There is a lot of this pseudo-scientific/mystical speak that passes for plot. I believe it is meant to be deep and philosophical.
Then the Spider Queen shows up and makes the blue demons white. By making them white she now controls the middle world; which makes perfect sense. She then puts Varma to sleep to remove him conveniently from the story for a while. Oh and to use him as a gateway to the material world; which makes perfect sense. She then explains that the world is as real as dreams and souls and imagination. Which makes perfect…oh you get the idea.

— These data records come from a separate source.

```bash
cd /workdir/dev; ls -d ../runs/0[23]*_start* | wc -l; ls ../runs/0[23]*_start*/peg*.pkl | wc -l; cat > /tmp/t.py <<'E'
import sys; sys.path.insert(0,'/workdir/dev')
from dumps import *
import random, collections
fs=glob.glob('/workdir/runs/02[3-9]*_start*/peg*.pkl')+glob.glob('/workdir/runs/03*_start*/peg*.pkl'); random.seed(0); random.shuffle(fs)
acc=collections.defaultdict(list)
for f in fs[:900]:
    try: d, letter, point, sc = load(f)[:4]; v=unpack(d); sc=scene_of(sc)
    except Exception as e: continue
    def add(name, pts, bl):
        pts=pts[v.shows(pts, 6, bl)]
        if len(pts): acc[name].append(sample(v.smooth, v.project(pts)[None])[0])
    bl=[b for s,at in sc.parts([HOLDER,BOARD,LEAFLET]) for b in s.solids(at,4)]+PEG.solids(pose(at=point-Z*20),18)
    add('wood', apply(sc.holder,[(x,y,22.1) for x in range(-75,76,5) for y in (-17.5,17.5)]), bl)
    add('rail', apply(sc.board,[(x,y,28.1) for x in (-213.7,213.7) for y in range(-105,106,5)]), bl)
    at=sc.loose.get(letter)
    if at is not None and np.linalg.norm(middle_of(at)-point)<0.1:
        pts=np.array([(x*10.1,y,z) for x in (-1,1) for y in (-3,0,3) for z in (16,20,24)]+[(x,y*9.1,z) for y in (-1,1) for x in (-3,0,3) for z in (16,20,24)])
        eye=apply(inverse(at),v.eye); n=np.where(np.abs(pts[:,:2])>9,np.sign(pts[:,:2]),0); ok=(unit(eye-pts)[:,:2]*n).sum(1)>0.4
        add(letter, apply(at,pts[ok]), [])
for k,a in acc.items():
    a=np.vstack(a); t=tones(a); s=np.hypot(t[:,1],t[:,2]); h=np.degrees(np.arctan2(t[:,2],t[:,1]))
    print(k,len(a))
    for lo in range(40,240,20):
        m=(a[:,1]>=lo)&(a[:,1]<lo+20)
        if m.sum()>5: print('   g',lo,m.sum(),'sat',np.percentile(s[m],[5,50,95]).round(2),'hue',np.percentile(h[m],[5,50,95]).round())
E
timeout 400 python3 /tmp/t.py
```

She then tells a story, told in the same fashion as Varma’s ant story from last issue, about an idea (or meme) that wants to live and be joined with the “Big Idea” and to do so joins other ideas and becomes part of people’s thoughts and makes them insane and…whatever. It’s all ridiculously convoluted and over complicated. Bottom line is (I think) the Spider Queen is an idea that wants to become reality. (There, was that so hard?)
To accomplish this she tears the skin off Buddy. His skin apparently holds his ego that she feeds to her babies to give them strength for a trip (to the real world I guess?) to infect people’s imaginations. A skinless Buddy then imagines himself in a fairytale, travels to the castle where Maxine’s soul is being held wearing a creepy mask and finally meets the Black Queen who is pregnant and needs help.
Which makes perfect sense.

Thoughts

This story wants so badly to be cerebral. It wants to intellectualize the spiritual and mystical with the scientific, but it just becomes a mish-mash of half-realized thoughts combined with random theories. It becomes confusing for no real reason.
The basic idea is simply this: ideas can take on a life of their own and become something more than what was originally intended. It’s a metaphor, I get it. And to be honest, it is not such a bad notion. This story could have been told in a straightforward way without adding all the convoluted crap on top of it making it hard, if not impossible, to comprehend. It is bizarre for the sake of being bizarre.
In the end it is just a mess. What was good in the story is lost in the telling.